For the last couple of days, I have been trying to connect my Bind9 server to my AD's DNS as a secondary zone, to no avail.
The problem seems to be that when trying to get a zone transferred from the master, the packets will be dropped, though there are no firewalls that should be rejecting them.
I can ping all of them with no problem, and I can also transfer the zone via nslookup from a normal windows client.
Looking at Wireshark and tcpdump -i any port 53 when connecting the Bind server to the ADDNS server, gives me this:
https://i.imgur.com/soToiCM.png
And looking at the named status, it gives me this:
https://i.imgur.com/COiFTrk.png
It says something about keys, which I am assuming has something to do with DNSSEC, even though I have no configured DNSSEC on any of the machines yet.
CentNS: 192.168.64.128
AD DNS: 192.168.64.64
I have tried disabling both firewalld and disable all rules on the Windows firewall to, but it's still the same problem according to Wireshark
This is all done on a host-only network on VMWare, with pfsense connecting the two. (No rules configured on pfsense, fresh install)
I am still sort of new to Linux, especially when it comes to administration of servers.
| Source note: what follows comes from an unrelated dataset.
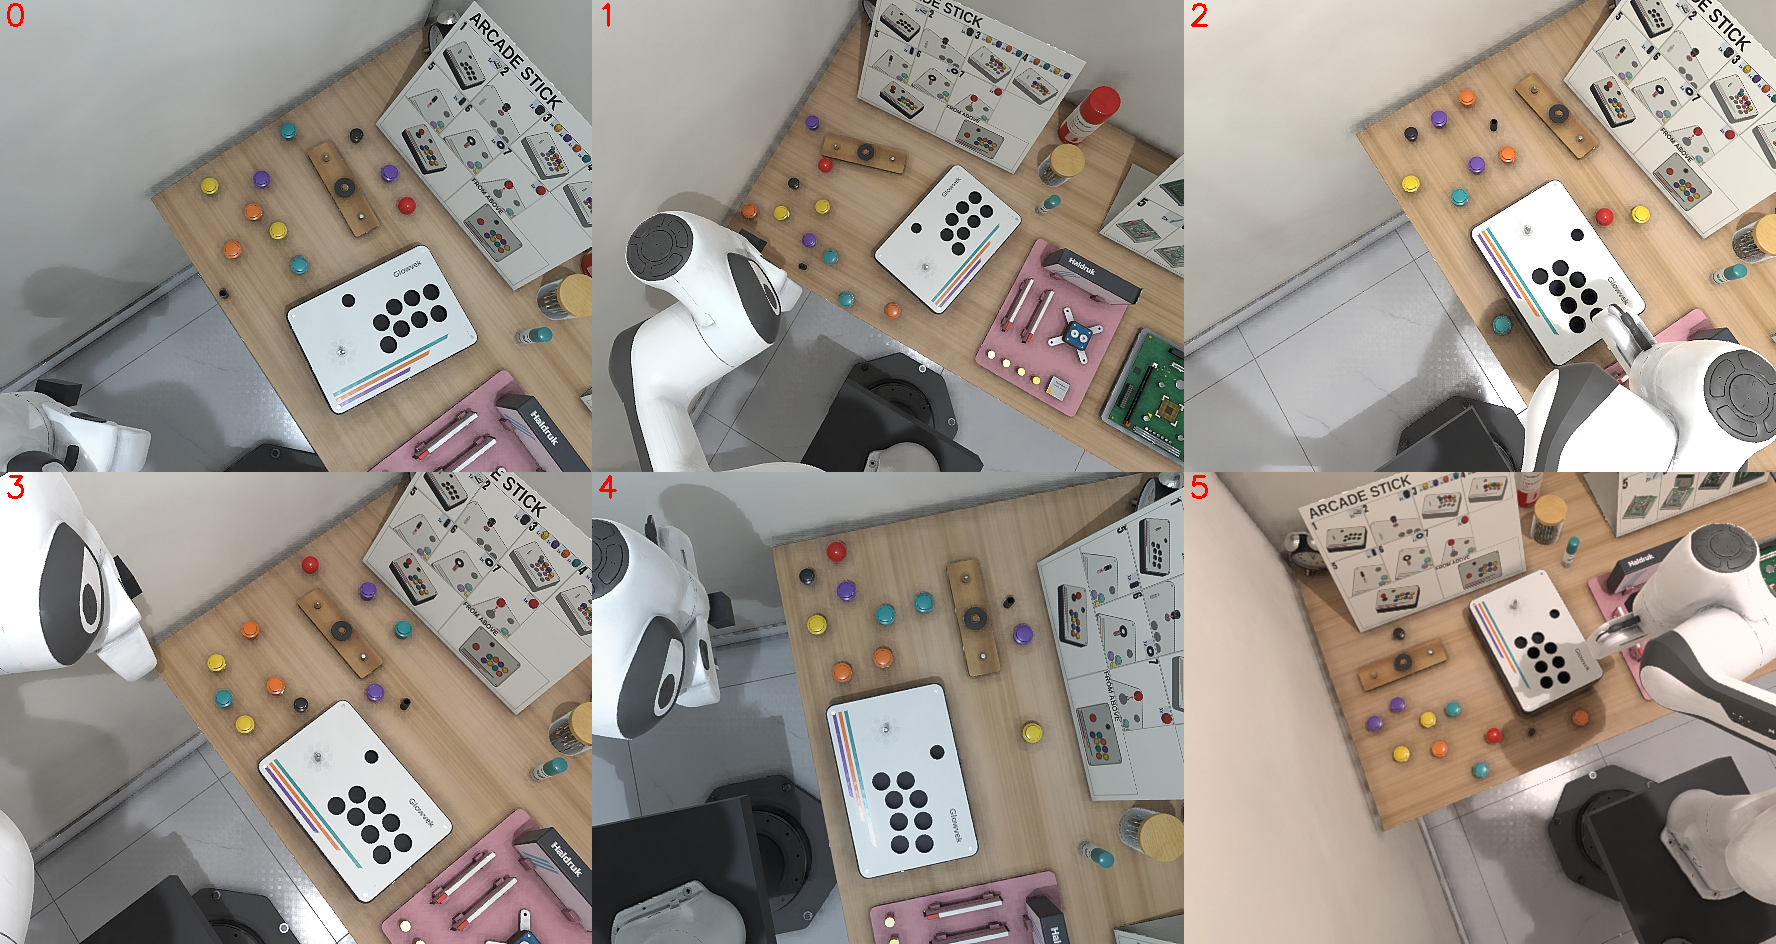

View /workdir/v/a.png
Here is my named.conf for the secondary and reverse zone on my CentOS server.
Code: Select all
options {
check-names master warn;
listen-on port 53 { 192.168.64.128; 127.0.0.1; };
filter-aaaa-on-v4 yes;
directory "/var/named/";
dump-file "/var/named/data/cache_dump.db";
statistics-file "/var/named/data/named_stats.txt";
memstatistics-file "/var/named/data/named_mem_stats.txt";
allow-query { any; };
allow-transfer { 192.168.64.64; 192.168.64.128; };
allow-notify { 192.168.64.64; 192.168.64.128; };
recursion yes;
dnssec-enable no;
dnssec-lookaside auto;
/* Path to ISC DLV key */
bindkeys-file "/etc/named.iscdlv.key";
managed-keys-directory "/var/named/dynamic";
pid-file "/run/named/named.pid";
session-keyfile "/run/named/session.key";
};
logging {
channel default_debug {
file "data/named.run";
severity dynamic;
};
};
zone "centNS.bliss.lan" IN
{
type slave;
file "/var/named/zones/centNS.bliss.lan";
masters { 192.168.64.64; };
notify yes;
};
zone "64.168.192.in-addr-arpa" IN
{
type slave;
file "/var/named/revZones/64.128.192.in-addr-arpa";
masters { 192.168.64.64; };
notify yes;
};
zone "." IN {
type hint;
file "named.ca";
};
include "/etc/named.rfc1912.zones";
include "/etc/named.root.key";
I have tried:
- *Disabling firewall on both Windows and CentOS
*Setting a record in the AD DNS for my CentNS server
*Making sure that Windows has BIND enabled
Sorry if I am lacking information, just tell me and I'll provide some.